To get the fuel pump cradle loose from the gas tank. You need to stick your index finger down and unhook the snap. The snap is towards the front of the car. If not, you can always pull really hard up on the cradle. Make sure you pay special attention to the orientation of the one hose connects from the underside of the white covering plate to the fuel pump.

When you are putting this hose back. Stick the hose back on to the inlets/outlets but leave the two clamps loose. Close up the white plate. Make sure it's in the correct position and sits flush against the gas tank. This way you allow the hose to twist and rotate to the correct position. Lift the white plate back up just enough for you to move the clamps back into position and tighten them down. If you clamp them down first, the hose would not be in the correct position.

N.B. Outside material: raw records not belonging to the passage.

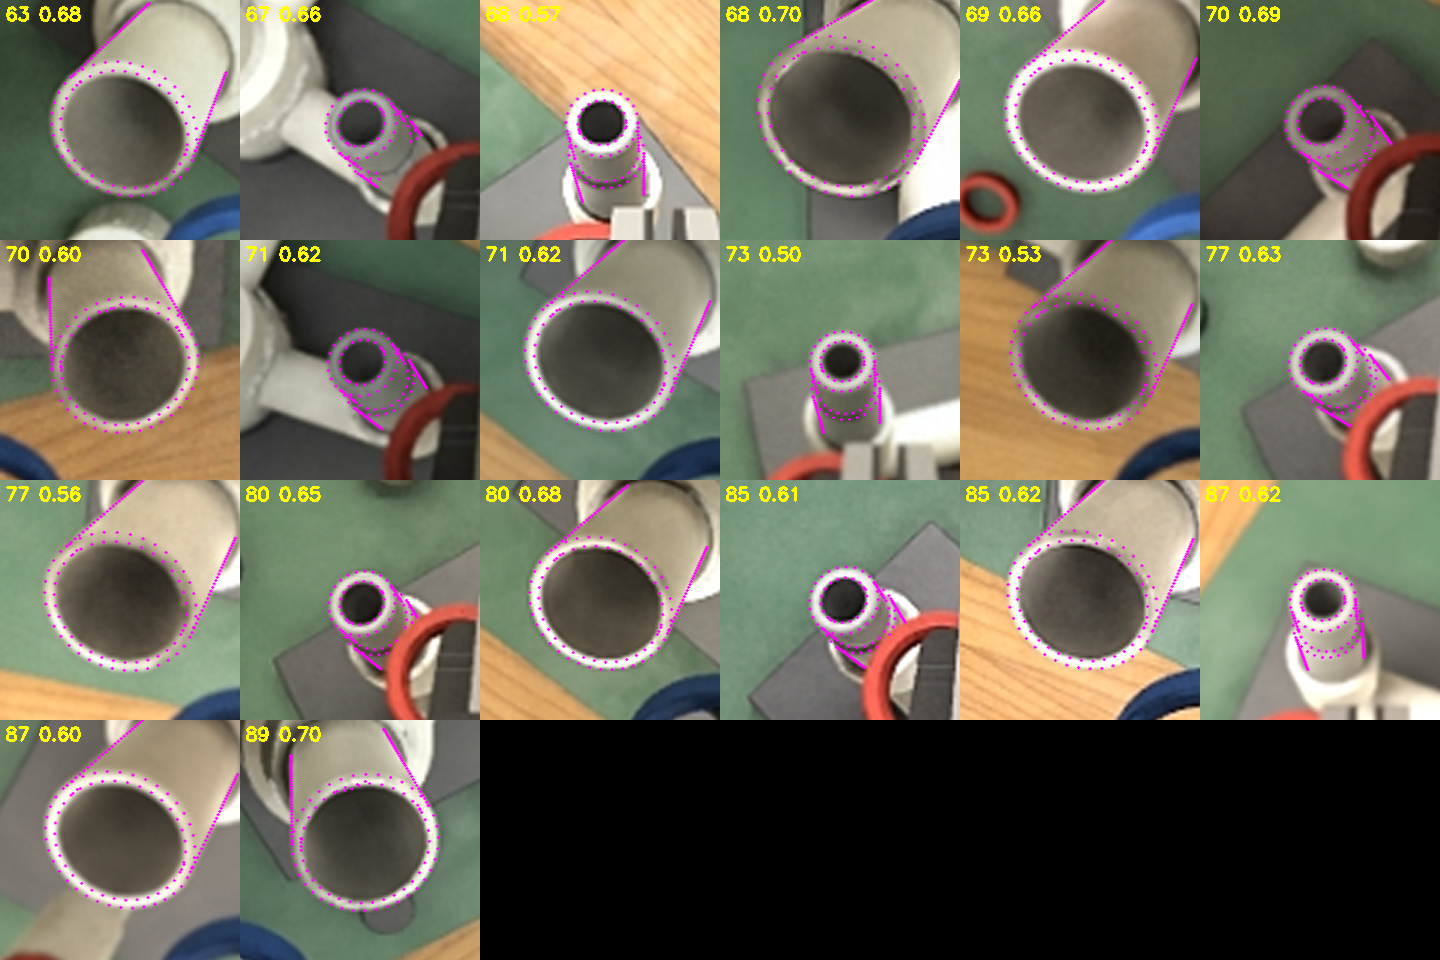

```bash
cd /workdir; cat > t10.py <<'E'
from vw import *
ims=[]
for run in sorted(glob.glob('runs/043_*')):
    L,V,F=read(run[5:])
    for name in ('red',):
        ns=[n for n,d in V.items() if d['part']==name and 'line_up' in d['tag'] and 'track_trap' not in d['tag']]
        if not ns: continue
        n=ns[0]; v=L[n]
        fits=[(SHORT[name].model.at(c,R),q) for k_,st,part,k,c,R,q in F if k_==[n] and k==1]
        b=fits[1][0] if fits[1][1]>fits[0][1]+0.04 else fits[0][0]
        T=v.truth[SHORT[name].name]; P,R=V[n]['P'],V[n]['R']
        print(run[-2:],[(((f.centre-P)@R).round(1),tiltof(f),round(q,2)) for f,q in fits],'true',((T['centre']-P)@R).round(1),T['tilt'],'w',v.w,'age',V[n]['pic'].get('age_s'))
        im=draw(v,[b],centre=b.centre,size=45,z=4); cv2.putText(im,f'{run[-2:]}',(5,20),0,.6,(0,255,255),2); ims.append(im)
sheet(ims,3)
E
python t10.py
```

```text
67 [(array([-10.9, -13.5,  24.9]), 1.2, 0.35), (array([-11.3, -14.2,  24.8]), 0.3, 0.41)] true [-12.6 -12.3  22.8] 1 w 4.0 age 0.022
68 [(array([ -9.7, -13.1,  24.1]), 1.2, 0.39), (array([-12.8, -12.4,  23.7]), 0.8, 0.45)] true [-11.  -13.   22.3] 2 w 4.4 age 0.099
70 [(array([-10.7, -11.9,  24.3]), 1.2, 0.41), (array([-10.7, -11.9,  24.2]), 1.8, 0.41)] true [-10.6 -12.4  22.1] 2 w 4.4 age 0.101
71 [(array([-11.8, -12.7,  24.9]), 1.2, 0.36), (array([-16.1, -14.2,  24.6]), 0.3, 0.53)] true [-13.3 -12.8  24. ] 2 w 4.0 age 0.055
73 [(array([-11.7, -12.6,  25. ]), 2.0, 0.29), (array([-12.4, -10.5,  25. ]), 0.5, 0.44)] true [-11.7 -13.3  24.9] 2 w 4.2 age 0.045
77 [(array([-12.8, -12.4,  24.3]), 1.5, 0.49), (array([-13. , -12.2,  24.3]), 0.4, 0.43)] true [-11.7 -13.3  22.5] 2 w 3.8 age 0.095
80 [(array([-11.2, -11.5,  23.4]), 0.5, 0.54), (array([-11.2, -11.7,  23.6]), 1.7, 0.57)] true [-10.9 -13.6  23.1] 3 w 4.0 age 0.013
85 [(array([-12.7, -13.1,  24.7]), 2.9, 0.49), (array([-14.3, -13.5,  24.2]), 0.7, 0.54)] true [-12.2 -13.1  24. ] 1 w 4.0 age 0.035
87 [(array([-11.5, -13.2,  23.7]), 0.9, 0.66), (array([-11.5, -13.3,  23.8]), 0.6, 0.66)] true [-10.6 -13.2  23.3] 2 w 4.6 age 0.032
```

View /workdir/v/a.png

The white plate would not sit flush against the gas tank and if you force it to sit flush. The hose will kink or push the fuel pump cradle out of position. If the hose is kink, you will reduce fuel flow. If the fuel pump cradle is out of the position, the pump will not able to pick up gas when it's near empty. The fuel pressure will drop intermittently when it's near empty and cause the car to jerk and run lean.

Make sure you pay attention how the factory route the wiring harness from the white plate to the pump. Make sure the wires are away from the fuel level reader. I had the wiring harness routed the wrong way and it interfered with the fuel level reader. It would not read full when the tank is full.

JWT Nitrous Kit and ECU Brian C aka Cattman

I used a '96 ECU, can't be done at this time with anything later. There's a seperate NO2 control module that mounts in the ECU box, containing the alternate fuel mapping for when the NO2 kicks in. There's an arming microswitch that goes from the ECU and another set of wires that got to the NO2 solenoid controlling flow from the bottle, through the jet into your intake tubing.

To operate, you arm the switch (assuming you've pressurized the system via turning the valve, switching a remote shutoff valve, whatever) and floor it. If you're under 2500 rpm, nothing happens until you get there. When the NO2 kicks in the injectors go into more or less full duty cycle and start dumping in extra fuel, and since its a dry manifold system (extra fuel's coming directly into the cylinders) its safer and the fuel dispersal is equal to each cylinder.

Its a very efficient system, and its not unusual to get over 80hp at the wheels from the 65-shot jet (which is about as much as the stock fuel system/injectors can reliably back up).

You have to start with JWT's ECU upgrade and add the NO2 module, then you can buy their basic hardware kit (including a 10 pound tank, but no remote shutoff valve or bottle heater) put together by NOS (the company) specifically for JWT's dry-manifold system. You could do assemble your own hardware kit if you know enough about what's involved to get the right parts but the key is to use a 65-shot jet and JWT can tell you what size that is.

Prices for the parts and their various combinations (my price and JWT's price in parens). I don't sell the hardware separately, there's no reason to buy it alone if you think about it. In fact, I offer the hardware as a convenience -- the margin is so small that I basically pass it along with no profit.

JWT ECU upgrade -- $565 ($595) / $25 shipping
JWT NO2 module -- $425 ($450) / $25 shipping
ECU upgrade and NO2 module -- $950 ($1045) / $25 shipping
NO2 module and NOS hardware kit -- $995 ($1045) / $50 shipping
ECU upgrade, NO2 module and NOS hardware kit -- $1495 ($1640) / $50 shipping

Not exactly cheap, but far superior to a simple stand-alone NO2 system that has some haphazard or unreliable way of delivering the extra fuel. Nothing beats NO2-specific fuel mapping, ECU-controlled through the stock injectors.